Les hommes s’émerveillèrent en disant : « Quel est donc celui-ci [potapos : de quelle sorte], pour que même les vents et la mer lui obéissent ? »
Lorsqu’il arriva sur l’autre rive, dans le territoire des Gadaréniens, deux démoniaques, sortant des tombeaux, vinrent à sa rencontre ; ils étaient si violents que personne ne pouvait passer par ce chemin.
Et voici qu’ils crièrent : « Qu’y a-t-il entre nous et toi, Fils de Dieu ? Es-tu venu ici nous tourmenter avant le temps [kairos : moment fixé] ? »
Or, à quelque distance d’eux, un troupeau de nombreux porcs paissait.
Les démons le suppliaient en disant : « Si tu nous chasses, envoie-nous dans le troupeau de porcs. »

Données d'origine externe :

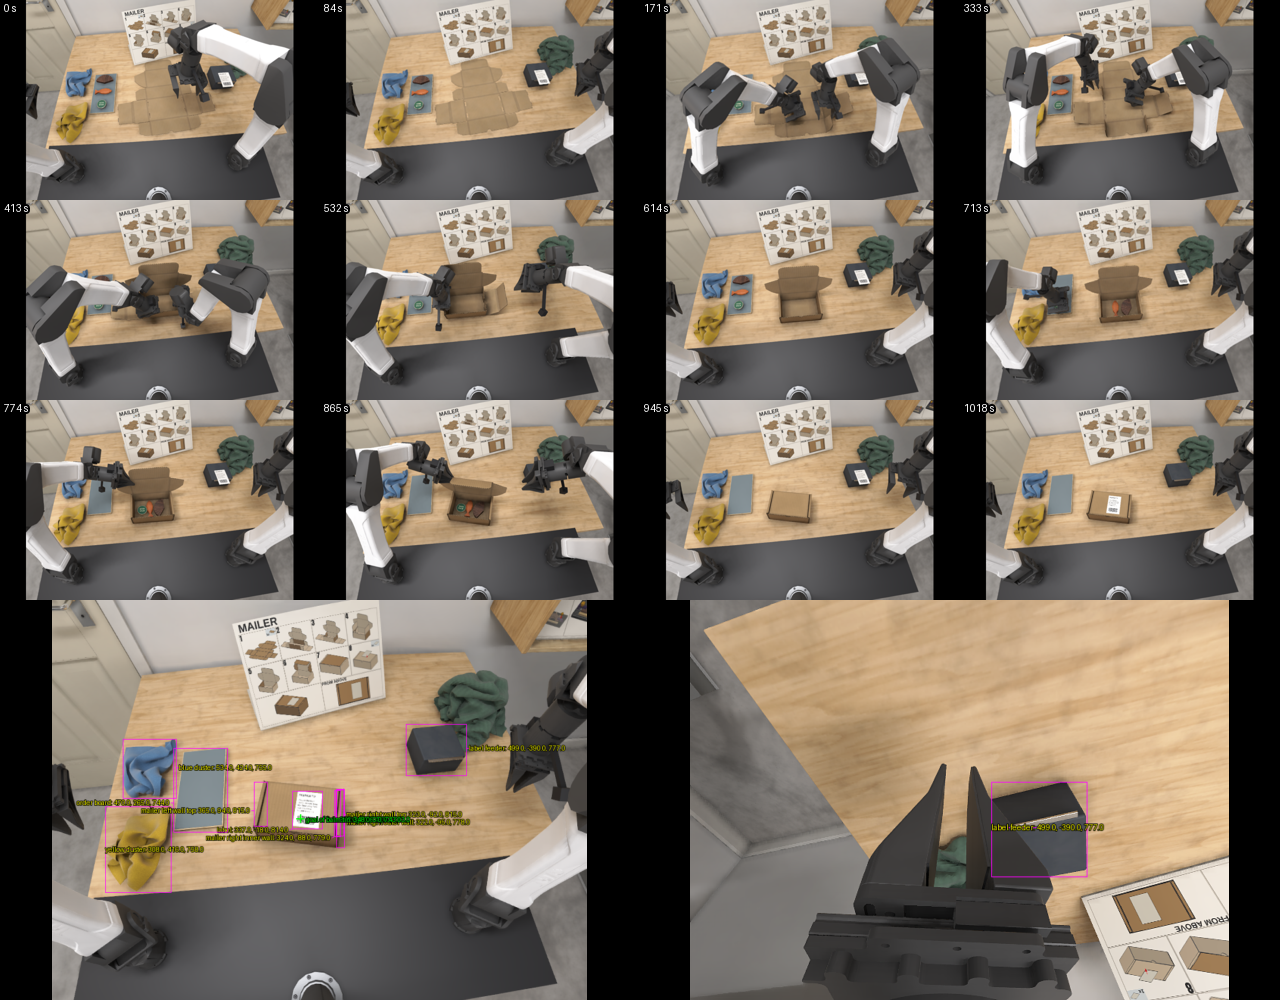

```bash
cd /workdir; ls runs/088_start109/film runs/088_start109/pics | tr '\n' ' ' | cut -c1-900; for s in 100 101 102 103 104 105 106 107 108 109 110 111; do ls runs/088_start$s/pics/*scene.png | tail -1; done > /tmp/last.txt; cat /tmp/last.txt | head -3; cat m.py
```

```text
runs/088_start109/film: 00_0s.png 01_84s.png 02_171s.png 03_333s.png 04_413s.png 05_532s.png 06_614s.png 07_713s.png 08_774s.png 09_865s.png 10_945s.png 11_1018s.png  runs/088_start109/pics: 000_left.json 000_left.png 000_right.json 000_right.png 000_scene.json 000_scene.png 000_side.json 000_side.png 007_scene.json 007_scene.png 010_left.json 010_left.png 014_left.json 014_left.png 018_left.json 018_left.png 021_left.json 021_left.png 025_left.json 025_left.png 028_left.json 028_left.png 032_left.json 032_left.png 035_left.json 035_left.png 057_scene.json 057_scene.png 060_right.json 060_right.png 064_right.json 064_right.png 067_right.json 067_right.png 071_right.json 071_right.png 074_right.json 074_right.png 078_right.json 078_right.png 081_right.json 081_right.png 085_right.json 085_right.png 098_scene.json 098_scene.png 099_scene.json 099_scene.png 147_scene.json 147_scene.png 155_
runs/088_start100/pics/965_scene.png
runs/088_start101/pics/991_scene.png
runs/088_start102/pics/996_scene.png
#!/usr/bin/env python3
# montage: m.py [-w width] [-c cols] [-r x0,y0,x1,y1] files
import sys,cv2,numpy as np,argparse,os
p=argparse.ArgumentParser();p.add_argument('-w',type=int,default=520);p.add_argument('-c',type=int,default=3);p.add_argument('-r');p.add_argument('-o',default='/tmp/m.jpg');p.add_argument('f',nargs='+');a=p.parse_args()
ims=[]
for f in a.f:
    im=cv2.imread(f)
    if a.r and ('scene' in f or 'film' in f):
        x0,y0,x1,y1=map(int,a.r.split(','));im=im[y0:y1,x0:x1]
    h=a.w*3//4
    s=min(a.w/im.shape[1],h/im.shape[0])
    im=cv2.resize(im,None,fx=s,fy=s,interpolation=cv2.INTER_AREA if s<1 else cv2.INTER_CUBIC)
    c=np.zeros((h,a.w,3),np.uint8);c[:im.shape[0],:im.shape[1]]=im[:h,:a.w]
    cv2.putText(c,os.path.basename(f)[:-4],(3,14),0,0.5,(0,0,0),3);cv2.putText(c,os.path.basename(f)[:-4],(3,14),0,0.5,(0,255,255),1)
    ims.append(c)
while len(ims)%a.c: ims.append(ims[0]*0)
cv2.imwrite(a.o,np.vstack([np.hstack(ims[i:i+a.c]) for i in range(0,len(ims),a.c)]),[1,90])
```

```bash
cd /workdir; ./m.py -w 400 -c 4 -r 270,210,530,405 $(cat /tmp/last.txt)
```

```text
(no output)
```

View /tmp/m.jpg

Il leur dit : « Allez ! » Ils sortirent et allèrent dans les porcs ; et voici que tout le troupeau se précipita du haut de l’escarpement [krēmnos : pente abrupte, précipice] dans la mer et mourut dans les eaux.
Les gardiens s’enfuirent ; entrés dans la ville, ils racontèrent tout, notamment ce qui était arrivé aux démoniaques.
Et voici que toute la ville sortit à la rencontre de Jésus ; l’ayant vu, ils le supplièrent de quitter leur territoire [horia : limites, région].